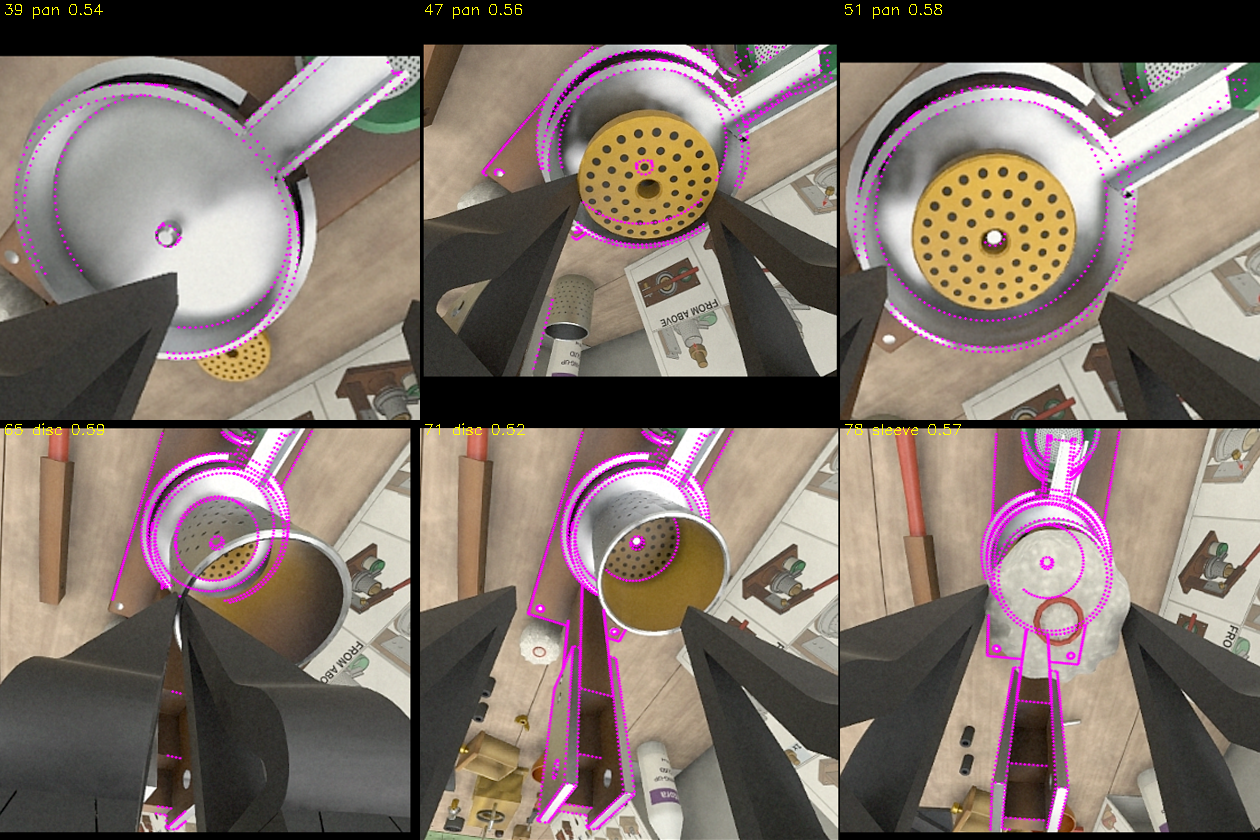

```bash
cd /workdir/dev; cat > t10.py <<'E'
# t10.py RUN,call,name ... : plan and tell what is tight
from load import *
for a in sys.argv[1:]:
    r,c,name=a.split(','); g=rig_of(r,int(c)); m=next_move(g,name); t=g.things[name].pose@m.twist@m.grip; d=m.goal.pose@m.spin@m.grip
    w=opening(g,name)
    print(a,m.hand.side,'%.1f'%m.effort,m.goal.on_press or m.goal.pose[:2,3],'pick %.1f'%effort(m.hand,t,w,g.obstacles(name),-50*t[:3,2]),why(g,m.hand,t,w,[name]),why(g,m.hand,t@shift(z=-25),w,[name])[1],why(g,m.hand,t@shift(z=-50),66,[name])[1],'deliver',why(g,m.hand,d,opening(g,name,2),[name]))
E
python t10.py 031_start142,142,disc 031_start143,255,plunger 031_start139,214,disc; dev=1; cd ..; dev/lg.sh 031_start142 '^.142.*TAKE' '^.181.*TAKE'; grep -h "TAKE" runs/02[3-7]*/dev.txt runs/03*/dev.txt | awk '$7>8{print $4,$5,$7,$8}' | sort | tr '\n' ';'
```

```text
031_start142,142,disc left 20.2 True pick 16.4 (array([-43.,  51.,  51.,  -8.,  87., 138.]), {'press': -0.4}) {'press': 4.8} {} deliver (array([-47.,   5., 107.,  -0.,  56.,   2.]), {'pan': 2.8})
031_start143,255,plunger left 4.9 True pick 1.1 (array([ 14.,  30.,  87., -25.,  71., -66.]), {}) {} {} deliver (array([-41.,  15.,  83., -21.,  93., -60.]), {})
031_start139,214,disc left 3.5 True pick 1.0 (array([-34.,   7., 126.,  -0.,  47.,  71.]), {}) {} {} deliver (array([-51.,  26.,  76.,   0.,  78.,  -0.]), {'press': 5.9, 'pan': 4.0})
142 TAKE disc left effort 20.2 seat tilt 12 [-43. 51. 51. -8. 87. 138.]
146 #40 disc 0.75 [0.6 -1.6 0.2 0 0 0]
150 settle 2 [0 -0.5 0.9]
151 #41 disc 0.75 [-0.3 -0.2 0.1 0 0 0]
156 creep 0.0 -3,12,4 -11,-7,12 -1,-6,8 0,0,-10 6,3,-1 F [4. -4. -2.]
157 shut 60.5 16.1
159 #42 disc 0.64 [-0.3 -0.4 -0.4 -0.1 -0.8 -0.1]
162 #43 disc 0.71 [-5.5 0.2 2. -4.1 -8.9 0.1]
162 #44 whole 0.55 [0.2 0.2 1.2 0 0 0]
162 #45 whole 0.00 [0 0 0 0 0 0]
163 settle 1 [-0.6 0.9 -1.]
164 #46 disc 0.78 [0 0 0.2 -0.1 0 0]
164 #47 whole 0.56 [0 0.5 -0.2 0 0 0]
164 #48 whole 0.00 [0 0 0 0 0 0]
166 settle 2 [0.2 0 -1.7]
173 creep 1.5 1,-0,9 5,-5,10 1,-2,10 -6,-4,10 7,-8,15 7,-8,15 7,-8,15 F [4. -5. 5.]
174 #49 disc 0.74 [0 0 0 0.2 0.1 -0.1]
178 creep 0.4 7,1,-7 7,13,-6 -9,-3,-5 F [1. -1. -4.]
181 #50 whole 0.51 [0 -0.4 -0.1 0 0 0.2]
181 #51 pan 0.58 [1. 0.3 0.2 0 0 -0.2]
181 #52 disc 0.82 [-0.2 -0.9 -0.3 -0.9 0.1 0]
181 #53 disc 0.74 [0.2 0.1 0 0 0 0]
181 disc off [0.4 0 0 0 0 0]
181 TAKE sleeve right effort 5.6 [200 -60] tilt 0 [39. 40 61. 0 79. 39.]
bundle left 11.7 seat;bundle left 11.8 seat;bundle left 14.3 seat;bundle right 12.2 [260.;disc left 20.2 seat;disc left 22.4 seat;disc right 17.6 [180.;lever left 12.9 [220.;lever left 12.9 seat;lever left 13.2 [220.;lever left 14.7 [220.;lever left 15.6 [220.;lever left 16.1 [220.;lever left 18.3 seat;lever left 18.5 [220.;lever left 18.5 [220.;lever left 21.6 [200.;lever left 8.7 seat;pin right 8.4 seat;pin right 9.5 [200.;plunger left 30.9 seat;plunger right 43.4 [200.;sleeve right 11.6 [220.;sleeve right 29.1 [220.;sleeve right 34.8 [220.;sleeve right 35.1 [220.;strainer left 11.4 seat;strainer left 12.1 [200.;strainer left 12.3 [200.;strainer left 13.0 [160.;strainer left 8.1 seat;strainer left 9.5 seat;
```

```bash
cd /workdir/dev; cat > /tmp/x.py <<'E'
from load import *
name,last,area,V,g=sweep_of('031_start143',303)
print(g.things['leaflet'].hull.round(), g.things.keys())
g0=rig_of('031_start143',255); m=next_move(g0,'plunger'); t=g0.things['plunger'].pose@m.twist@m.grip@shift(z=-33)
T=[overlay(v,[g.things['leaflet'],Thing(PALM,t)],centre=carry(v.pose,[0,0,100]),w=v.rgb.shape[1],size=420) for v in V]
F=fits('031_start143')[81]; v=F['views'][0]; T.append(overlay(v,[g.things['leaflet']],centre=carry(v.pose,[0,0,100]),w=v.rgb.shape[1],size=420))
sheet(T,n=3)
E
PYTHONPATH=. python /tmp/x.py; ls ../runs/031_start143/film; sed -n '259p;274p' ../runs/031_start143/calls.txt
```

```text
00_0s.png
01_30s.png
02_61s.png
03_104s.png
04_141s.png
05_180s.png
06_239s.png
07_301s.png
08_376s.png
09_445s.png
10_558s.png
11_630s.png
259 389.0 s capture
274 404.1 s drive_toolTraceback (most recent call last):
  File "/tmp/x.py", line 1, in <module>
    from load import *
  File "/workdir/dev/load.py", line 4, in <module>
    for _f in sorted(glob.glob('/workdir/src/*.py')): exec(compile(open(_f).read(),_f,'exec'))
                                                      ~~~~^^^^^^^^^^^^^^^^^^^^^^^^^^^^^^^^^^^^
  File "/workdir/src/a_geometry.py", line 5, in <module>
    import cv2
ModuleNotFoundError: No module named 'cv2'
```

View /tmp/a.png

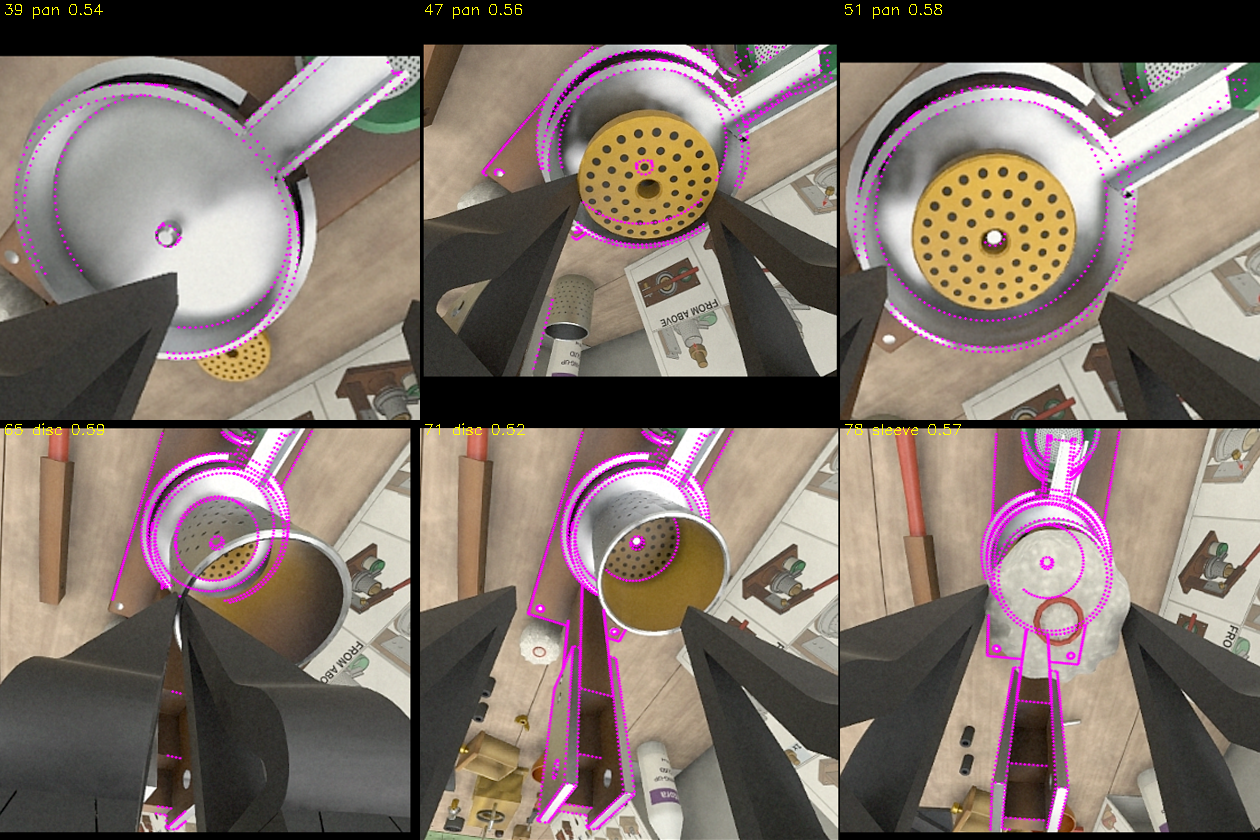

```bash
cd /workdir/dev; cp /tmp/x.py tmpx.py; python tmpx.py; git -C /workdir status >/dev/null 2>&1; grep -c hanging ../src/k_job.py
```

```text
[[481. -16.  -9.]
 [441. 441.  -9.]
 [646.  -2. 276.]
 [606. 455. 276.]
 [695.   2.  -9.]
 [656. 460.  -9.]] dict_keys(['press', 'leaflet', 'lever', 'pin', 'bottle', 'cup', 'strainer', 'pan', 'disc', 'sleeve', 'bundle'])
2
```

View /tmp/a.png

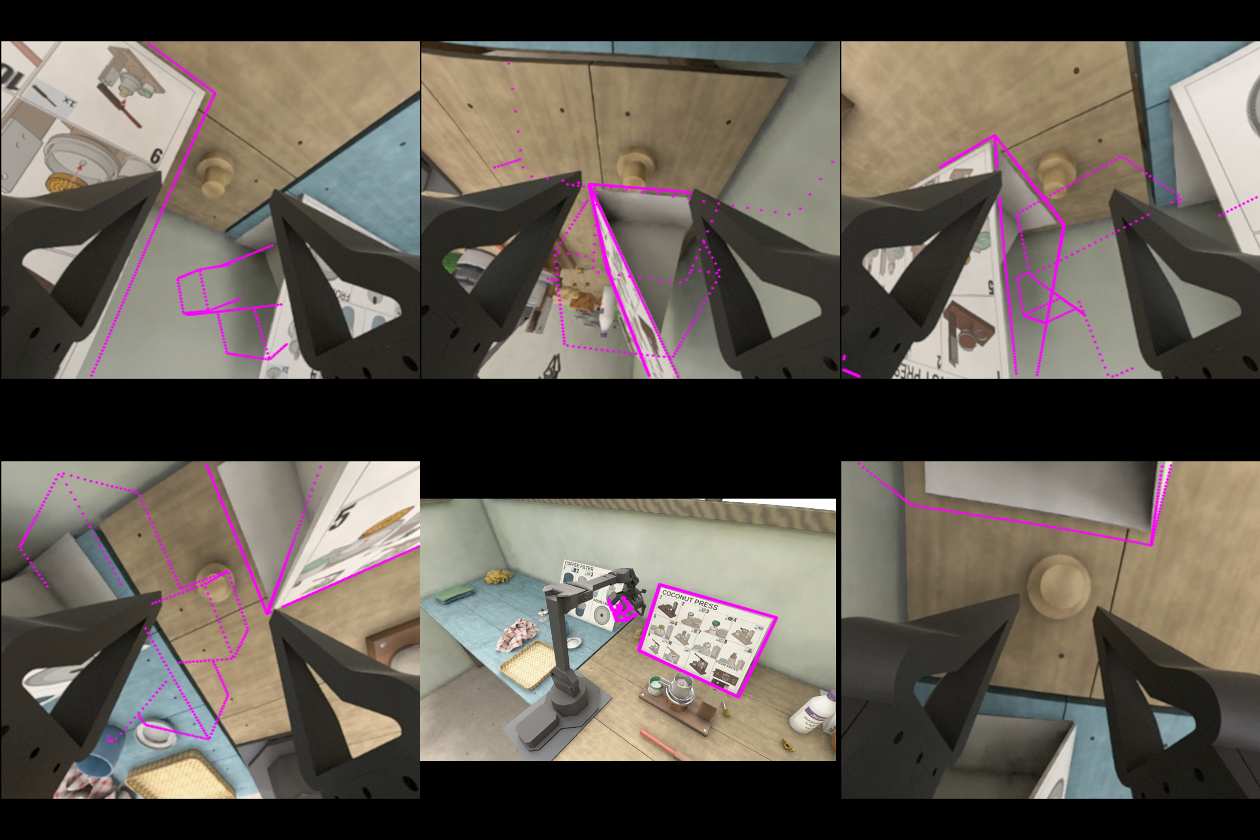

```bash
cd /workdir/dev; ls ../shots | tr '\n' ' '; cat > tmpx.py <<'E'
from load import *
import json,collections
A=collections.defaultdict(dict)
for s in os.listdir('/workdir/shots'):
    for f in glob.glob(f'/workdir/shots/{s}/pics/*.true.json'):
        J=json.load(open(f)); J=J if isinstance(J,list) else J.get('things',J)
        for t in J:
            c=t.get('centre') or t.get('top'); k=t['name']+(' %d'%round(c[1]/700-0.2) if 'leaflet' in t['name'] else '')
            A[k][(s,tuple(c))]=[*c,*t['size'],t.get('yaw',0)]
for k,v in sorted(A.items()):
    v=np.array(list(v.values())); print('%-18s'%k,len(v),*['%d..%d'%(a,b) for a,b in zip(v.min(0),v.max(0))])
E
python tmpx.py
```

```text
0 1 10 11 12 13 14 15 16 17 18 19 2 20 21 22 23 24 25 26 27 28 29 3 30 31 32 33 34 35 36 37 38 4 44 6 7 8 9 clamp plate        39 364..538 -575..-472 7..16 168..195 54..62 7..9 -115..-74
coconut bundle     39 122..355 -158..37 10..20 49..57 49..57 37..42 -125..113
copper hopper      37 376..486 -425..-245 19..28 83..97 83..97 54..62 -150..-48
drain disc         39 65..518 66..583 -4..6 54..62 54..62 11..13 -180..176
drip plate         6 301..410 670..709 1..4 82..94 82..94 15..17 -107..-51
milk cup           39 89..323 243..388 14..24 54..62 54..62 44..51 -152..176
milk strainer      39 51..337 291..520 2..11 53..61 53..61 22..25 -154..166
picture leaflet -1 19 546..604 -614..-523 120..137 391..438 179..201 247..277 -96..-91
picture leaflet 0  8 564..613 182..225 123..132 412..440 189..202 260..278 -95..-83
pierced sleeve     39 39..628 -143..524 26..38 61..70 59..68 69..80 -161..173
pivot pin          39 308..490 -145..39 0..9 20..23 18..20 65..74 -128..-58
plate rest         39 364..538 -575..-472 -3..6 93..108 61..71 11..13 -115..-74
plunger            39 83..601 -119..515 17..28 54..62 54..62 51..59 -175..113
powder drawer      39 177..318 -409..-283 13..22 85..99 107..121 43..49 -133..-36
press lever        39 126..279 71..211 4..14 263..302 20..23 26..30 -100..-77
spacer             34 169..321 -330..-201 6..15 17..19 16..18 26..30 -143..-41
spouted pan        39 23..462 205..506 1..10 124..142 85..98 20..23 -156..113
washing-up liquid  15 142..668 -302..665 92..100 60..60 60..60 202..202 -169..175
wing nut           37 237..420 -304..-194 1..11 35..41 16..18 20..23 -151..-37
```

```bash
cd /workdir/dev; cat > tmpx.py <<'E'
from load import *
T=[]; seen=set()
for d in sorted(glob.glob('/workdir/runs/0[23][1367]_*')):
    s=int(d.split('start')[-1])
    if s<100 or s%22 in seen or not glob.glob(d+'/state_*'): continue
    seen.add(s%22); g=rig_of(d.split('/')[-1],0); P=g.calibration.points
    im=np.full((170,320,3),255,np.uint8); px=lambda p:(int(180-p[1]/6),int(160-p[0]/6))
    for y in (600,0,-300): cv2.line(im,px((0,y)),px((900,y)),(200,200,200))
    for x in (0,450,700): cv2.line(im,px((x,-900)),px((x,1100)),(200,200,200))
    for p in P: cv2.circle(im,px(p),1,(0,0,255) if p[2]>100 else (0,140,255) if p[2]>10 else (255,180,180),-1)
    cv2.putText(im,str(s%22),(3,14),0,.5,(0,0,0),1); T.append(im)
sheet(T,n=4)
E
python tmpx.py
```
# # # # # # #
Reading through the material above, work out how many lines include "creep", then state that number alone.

3